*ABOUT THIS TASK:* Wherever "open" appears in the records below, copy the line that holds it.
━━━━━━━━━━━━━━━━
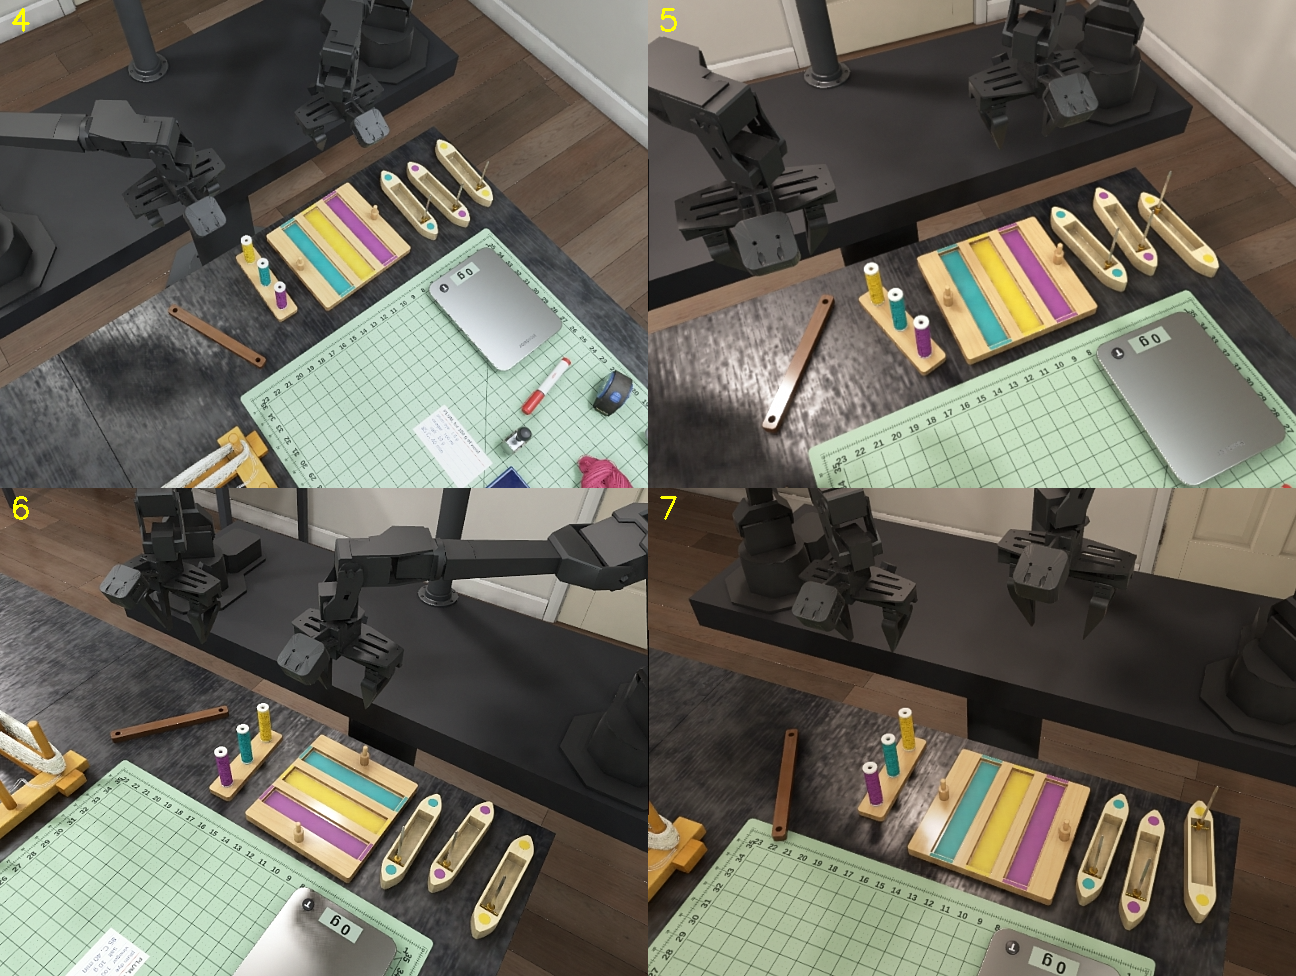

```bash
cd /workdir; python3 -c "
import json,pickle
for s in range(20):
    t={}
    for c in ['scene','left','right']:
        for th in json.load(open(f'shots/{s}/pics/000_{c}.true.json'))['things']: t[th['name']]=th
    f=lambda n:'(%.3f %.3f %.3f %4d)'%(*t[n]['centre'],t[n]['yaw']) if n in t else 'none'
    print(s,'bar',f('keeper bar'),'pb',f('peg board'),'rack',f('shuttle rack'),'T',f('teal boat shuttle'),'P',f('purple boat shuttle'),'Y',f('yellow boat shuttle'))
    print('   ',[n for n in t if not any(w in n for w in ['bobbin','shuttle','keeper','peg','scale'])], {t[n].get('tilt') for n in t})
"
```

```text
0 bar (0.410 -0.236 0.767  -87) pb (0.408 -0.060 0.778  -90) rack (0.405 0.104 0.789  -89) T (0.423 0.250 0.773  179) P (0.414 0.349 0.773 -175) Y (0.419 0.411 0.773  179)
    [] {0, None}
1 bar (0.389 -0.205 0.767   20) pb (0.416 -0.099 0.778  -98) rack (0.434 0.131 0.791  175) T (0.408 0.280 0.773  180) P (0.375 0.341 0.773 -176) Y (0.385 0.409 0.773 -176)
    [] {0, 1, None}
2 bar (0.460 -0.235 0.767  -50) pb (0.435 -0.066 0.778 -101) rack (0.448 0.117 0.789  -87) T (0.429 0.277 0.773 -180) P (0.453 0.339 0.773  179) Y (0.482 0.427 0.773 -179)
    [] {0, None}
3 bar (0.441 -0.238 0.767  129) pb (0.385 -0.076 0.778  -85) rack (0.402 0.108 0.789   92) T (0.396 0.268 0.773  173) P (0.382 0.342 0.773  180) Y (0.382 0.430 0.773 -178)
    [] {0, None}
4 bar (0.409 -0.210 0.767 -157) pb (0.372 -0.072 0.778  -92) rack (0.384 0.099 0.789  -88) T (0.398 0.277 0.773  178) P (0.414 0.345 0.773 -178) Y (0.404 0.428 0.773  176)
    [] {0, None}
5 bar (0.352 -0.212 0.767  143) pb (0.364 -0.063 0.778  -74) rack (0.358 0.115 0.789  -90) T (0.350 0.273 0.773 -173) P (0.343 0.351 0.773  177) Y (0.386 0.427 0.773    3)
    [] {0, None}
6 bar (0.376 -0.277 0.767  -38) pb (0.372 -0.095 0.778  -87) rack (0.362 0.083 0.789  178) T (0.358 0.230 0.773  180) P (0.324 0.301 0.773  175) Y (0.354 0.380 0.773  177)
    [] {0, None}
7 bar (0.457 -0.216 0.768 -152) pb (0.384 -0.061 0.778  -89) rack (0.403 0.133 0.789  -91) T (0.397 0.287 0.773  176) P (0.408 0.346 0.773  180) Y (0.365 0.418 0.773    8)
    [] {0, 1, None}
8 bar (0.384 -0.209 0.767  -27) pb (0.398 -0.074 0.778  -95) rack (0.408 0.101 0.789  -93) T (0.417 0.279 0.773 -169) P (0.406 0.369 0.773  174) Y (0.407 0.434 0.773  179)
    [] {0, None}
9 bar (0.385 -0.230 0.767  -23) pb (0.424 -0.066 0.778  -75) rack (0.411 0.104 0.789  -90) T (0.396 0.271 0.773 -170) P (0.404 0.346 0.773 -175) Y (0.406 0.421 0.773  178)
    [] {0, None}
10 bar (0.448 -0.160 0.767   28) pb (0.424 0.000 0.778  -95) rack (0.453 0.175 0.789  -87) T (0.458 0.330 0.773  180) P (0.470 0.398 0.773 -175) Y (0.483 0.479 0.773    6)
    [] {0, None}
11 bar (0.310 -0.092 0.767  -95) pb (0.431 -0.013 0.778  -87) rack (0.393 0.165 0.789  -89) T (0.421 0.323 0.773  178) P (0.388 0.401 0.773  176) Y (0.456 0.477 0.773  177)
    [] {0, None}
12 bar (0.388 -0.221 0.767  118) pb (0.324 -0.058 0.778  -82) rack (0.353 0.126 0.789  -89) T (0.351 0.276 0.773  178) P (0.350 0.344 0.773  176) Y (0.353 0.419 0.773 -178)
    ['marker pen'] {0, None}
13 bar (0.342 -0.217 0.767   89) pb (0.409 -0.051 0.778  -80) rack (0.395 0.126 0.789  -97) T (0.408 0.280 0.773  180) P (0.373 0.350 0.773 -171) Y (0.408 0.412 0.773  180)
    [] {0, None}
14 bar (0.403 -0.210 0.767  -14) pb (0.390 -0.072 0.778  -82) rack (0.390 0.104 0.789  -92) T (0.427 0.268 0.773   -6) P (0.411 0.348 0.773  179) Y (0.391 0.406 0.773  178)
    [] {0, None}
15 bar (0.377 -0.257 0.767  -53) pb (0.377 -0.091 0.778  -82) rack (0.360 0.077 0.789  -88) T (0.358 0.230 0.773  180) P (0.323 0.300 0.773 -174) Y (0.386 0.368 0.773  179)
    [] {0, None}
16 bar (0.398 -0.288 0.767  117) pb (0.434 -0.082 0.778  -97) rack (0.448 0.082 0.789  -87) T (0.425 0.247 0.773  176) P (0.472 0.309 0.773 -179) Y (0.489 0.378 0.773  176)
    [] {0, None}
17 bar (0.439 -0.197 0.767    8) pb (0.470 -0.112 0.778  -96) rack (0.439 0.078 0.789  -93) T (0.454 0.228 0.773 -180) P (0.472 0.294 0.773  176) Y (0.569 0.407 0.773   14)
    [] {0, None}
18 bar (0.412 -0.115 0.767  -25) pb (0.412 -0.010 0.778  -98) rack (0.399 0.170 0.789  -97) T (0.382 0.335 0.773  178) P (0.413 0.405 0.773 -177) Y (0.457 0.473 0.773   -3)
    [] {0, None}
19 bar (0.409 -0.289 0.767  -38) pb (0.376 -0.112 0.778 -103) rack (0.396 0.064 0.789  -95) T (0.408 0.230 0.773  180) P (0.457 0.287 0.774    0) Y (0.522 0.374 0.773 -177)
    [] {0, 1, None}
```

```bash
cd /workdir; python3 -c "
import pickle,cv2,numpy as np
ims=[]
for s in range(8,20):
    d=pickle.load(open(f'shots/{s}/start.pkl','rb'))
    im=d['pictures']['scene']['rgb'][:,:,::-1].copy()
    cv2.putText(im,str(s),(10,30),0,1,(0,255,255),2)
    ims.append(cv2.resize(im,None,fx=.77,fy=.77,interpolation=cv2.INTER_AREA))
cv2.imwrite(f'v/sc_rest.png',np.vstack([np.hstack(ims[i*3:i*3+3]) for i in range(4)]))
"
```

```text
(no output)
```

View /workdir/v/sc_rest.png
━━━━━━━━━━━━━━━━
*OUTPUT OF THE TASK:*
        for th in json.load(open(f'shots/{s}/pics/000_{c}.true.json'))['things']: t[th['name']]=th
    d=pickle.load(open(f'shots/{s}/start.pkl','rb'))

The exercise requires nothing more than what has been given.